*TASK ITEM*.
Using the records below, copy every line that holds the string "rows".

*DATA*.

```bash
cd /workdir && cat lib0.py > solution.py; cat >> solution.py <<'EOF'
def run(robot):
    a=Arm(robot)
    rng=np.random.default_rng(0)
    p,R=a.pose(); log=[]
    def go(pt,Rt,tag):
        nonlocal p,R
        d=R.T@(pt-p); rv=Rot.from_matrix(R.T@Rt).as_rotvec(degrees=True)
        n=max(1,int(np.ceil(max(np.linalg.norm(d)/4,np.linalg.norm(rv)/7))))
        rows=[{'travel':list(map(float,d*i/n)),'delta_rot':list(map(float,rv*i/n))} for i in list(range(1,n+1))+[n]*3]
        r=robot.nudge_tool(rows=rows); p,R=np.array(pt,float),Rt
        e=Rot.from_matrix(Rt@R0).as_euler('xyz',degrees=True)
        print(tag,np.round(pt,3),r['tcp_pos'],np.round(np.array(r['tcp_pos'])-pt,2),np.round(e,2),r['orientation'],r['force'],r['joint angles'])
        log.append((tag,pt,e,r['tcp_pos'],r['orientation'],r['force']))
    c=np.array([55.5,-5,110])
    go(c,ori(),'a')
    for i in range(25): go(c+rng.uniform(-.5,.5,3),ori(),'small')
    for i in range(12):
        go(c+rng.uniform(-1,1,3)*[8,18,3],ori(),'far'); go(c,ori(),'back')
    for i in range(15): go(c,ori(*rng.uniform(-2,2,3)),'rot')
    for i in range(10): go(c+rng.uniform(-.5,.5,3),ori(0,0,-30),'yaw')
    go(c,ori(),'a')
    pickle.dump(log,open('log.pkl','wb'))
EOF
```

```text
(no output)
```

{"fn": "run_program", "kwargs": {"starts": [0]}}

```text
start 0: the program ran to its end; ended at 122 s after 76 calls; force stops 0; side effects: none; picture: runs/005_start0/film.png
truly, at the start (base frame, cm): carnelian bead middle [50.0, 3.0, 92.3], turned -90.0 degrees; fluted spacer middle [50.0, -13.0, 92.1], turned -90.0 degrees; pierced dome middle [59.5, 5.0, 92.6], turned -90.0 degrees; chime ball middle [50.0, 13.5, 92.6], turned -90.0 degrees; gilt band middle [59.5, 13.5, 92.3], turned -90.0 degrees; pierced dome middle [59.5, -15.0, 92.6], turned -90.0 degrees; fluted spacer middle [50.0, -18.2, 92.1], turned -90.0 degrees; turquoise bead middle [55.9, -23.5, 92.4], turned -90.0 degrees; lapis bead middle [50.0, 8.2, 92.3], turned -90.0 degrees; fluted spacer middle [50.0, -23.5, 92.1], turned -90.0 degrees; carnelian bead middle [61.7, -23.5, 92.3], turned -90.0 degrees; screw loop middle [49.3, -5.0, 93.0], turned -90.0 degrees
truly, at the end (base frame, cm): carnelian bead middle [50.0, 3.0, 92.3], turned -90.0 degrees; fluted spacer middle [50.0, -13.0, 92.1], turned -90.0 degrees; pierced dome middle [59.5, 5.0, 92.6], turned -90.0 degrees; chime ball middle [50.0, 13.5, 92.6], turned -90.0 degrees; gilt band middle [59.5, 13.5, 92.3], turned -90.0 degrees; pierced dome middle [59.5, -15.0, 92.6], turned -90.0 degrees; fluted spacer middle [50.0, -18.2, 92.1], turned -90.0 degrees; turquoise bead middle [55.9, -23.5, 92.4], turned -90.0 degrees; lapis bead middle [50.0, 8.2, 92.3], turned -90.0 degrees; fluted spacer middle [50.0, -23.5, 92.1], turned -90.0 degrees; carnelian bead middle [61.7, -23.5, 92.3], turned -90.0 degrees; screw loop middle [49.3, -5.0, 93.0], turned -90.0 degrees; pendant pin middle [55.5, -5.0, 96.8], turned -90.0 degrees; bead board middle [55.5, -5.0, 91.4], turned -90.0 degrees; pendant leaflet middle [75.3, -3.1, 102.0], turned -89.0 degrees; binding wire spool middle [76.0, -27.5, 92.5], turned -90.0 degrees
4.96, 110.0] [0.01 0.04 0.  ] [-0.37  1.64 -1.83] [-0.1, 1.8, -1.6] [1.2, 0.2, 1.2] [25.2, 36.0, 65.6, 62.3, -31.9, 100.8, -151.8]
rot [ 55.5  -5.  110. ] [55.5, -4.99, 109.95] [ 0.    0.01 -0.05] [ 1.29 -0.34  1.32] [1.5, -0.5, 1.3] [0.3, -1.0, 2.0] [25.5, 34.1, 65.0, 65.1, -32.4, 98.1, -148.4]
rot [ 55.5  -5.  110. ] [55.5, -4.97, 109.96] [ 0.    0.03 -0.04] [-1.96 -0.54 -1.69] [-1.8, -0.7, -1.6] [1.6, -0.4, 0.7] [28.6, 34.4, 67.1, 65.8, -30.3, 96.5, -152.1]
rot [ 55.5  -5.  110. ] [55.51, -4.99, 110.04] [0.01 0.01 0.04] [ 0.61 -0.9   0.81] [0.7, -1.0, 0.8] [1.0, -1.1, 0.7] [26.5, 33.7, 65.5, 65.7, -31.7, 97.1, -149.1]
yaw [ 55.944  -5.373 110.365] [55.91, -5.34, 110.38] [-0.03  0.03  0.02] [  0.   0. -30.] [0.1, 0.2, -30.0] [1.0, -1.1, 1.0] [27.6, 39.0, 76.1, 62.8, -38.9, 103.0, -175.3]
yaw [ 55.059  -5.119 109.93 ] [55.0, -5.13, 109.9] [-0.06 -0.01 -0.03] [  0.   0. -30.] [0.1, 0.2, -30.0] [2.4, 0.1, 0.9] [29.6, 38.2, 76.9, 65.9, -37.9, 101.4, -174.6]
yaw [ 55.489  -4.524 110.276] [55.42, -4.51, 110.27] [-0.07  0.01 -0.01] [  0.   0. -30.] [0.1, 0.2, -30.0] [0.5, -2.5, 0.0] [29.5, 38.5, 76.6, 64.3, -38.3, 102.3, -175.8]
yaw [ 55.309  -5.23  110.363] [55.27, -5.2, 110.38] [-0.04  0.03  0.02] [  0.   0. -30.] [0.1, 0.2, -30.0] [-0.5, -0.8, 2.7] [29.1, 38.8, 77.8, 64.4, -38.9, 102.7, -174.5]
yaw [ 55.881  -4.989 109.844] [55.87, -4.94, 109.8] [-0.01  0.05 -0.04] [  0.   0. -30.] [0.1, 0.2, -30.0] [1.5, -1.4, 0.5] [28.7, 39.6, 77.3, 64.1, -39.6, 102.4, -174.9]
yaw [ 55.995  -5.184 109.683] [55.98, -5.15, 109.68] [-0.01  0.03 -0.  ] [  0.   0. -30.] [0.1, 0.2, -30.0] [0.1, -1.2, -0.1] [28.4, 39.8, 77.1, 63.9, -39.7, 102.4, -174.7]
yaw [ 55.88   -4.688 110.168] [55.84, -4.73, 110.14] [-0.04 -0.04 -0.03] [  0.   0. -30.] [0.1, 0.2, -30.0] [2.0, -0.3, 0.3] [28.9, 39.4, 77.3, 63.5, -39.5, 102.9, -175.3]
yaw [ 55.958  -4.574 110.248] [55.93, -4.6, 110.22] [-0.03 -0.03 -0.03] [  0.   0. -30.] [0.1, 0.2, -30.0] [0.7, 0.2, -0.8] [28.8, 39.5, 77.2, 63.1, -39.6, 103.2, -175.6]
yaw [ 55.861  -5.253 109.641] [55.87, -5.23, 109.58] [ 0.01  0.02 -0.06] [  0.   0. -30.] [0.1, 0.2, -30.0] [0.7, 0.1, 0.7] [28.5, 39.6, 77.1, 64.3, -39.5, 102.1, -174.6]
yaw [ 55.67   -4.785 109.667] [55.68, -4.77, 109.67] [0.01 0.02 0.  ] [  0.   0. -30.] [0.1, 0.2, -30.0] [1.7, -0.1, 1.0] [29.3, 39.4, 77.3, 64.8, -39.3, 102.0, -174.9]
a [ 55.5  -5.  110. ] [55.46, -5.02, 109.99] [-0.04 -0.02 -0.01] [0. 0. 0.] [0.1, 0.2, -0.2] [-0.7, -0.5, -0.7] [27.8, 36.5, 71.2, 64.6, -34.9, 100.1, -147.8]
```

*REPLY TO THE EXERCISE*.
        rows=[{'travel':list(map(float,d*i/n)),'delta_rot':list(map(float,rv*i/n))} for i in list(range(1,n+1))+[n]*3]
        r=robot.nudge_tool(rows=rows); p,R=np.array(pt,float),Rt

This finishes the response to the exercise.